Audio By Carbonatix
The year 2025 will go down in Ghana’s economic history as the year the reset truly began.
After inheriting an economy weighed down by inflation above 23%, interest rates north of 30%, a sharply depreciating cedi, battered investor confidence, and unsustainable debt dynamics, the Mahama Administration moved with speed and clarity to stabilise the fundamentals and rebuild trust. At the centre of this recovery drive was the Minister for Finance, Dr. Cassiel Ato Forson, backed by a President who provided stellar leadership and unwavering political support.
What follows are the 20 key macroeconomic achievements and reforms implemented in 2025 that together reset Ghana’s economy.
Growth Reignited
1. GDP expanded by 6.1% in the first three quarters of 2025, up from 5.7 percent over the same period in 2024 — the fastest growth since 2019.
2. Non-oil GDP growth surged to 7.5%, reflecting broad-based expansion in the real economy where most jobs are created.
These figures signalled a decisive end to the stagnation of previous years.
Inflation Brought Under Control
3. Headline inflation collapsed from 23.8% in December 2024 to 6.3% by November 2025, the lowest since February 2019.
4. Food inflation fell by 21.2 percentage points to 6.6%.
5. Non-food inflation eased by 14.2 points to 6.1%.
6. Inflation on locally produced items declined to 6.8% from 26.4%.
7. Imported inflation dropped to 5.0% from 18.0%.
For households, this meant restored purchasing power and relief at the market stalls.
Interest Rates Collapse
8. Treasury bill rates plunged from over 30% at end-2024 to about 11% in 2025, cutting government borrowing costs and unlocking credit to the private sector.
9. Cedi Makes History: For the first time in many years, the cedi recorded an annual appreciation against all major currencies:
• 40.7% against the US dollar
• 30.9% against the pound sterling
• 24.0% against the euro
This reversed the painful depreciation of 2024.
External Position Strengthened
10. Trade balance posted a surplus of US$8.5 billion by the end of October 2025, up from US$2.8 billion a year earlier.
11. Current account surplus widened to US$3.8 billion in the first three quarters, from US$0.6 billion in 2024.

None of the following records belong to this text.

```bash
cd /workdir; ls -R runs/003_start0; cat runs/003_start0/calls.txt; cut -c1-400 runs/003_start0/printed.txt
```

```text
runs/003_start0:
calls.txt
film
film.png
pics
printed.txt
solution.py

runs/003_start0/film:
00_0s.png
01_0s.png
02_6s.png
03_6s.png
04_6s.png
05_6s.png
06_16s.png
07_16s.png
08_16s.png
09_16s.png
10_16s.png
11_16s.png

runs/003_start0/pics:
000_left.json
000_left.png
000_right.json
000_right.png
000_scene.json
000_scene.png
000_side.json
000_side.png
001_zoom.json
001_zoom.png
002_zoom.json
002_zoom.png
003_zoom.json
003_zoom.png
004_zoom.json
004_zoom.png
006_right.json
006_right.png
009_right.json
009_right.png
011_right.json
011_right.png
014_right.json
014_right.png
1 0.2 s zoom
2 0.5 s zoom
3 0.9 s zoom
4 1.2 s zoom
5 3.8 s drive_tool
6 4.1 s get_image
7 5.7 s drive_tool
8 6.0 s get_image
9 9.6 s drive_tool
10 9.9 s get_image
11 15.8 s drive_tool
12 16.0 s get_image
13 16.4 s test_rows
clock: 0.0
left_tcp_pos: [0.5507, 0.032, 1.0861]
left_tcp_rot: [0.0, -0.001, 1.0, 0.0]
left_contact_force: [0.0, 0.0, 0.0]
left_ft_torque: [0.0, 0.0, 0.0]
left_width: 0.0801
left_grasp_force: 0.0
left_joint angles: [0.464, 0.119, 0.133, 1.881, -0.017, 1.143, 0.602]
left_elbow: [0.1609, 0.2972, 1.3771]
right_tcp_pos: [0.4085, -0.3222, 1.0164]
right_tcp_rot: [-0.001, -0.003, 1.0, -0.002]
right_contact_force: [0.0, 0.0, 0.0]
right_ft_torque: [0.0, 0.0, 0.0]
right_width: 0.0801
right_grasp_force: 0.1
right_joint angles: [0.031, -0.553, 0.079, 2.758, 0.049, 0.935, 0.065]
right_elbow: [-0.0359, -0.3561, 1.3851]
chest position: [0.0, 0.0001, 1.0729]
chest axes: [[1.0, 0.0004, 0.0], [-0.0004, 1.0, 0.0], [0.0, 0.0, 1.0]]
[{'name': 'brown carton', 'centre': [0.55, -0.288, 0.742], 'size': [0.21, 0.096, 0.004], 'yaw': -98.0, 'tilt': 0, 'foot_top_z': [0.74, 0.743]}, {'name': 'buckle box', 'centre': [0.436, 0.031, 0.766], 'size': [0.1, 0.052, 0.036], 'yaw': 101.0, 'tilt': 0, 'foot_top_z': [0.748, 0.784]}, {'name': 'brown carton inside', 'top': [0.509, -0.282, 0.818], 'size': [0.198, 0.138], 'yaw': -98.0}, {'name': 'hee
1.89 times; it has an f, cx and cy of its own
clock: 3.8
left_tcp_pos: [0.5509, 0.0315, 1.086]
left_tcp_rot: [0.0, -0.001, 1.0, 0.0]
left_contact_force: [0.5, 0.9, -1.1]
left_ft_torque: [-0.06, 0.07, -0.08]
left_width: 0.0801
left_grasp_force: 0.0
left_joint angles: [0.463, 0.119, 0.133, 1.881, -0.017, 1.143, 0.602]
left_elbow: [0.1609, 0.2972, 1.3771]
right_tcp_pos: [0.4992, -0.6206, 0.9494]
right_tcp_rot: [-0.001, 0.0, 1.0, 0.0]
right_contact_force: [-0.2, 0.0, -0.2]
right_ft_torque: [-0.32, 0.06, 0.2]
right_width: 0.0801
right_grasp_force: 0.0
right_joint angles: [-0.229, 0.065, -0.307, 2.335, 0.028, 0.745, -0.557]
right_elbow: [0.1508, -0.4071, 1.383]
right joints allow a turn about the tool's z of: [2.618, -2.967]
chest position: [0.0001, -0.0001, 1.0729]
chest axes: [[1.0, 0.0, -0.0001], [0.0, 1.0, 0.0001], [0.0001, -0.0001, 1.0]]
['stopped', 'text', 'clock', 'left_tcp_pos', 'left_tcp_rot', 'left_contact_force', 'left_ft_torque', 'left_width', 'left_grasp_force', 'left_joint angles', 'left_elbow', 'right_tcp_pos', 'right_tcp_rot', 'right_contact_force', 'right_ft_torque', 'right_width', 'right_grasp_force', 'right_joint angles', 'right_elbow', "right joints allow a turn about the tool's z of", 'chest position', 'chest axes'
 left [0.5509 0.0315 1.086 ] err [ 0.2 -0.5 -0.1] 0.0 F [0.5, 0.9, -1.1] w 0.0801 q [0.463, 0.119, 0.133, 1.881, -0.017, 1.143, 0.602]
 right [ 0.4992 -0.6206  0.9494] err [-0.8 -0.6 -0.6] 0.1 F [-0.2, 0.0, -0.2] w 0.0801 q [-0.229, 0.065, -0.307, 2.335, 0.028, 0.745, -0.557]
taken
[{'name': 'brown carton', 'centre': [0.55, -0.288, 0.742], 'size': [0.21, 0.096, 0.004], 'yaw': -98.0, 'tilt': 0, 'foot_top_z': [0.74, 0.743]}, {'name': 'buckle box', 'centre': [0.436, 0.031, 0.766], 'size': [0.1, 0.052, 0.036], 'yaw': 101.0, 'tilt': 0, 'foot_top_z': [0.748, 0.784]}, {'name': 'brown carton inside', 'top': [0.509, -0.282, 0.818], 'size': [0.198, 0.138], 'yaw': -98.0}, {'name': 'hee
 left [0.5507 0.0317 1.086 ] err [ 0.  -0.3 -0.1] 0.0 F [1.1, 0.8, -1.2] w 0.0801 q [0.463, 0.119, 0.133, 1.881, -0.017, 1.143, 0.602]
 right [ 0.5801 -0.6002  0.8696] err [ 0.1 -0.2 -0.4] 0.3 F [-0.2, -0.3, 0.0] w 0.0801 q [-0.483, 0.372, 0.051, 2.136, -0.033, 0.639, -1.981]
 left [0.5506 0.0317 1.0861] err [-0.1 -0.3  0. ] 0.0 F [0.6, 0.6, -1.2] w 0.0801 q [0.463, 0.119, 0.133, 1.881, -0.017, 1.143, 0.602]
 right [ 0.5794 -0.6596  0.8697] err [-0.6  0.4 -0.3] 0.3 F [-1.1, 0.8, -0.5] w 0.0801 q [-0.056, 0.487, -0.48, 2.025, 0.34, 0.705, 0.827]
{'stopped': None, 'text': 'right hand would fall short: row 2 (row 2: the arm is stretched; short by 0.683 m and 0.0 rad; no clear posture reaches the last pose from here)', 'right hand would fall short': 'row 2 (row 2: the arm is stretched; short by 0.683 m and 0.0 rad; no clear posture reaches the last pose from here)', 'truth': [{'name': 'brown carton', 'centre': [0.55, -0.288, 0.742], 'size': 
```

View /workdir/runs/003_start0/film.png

12. Gross international reserves rose to US$11.41 billion, covering 4.8 months of imports.
13. Debt Turnaround: Public debt fell from GH¢726.7 billion (61.8% of GDP) in December 2024 to GH¢630.2 billion (45.0% of GDP) by October 2025, one of the sharpest debt reductions in Ghana’s history.
14. Investor Confidence Restored: Fitch, Moody’s and S&P all upgraded Ghana’s credit ratings — the first triple upgrade in years and a powerful endorsement of fiscal credibility.
15. Fiscal Discipline Return: A primary surplus of 1.9% of GDP was achieved by October 2025, tripling the initial target of 0.6%.
Pro-Growth Reforms
16. Major VAT reliefs including the abolition of the COVID-19 Levy, reduction of VAT to 20 percent, restoration of VAT input deductions, raising the VAT threshold to GH¢750,000, and zero-rating textiles to 2028.
17. Strengthened fiscal rules, amending the PFMA to cap debt at 45% of GDP by 2034 and require a minimum 1.5% primary surplus annually.
18. Abolished nuisance taxes such as the Betting Tax, Emission Tax and e-Levy to ease the cost of doing business.
19. Redirected oil revenues, mining royalties and DACF transfers to priority infrastructure under The Big Push and empowered local governments with at least 80 percent direct transfers.
20. Financial Sector Reset: A sweeping reset of the financial system saw:
• Recapitalisation of National Investment Bank with GH¢1.92 billion.
• Total funds under management rising to GH¢85.53 billion.
• GSE Composite Index delivering 27.82% return with volumes up 146%.
• Fixed income trading jumping to GH¢108.23 billion, a 51 percent year-on-year increase.
A Reset, Not a Pause
These 20 achievements are not just statistics; they represent a restored belief in Ghana’s future. They reflect long nights at the Ministry of Finance, hard political choices, and a President and Finance Minister working in lockstep to rescue the economy.
But 2026 is not a time for complacency. It is the year to deepen reforms, sustain discipline, and complete the reset — so that the gains of 2025 become a permanent foundation for growth, jobs and prosperity.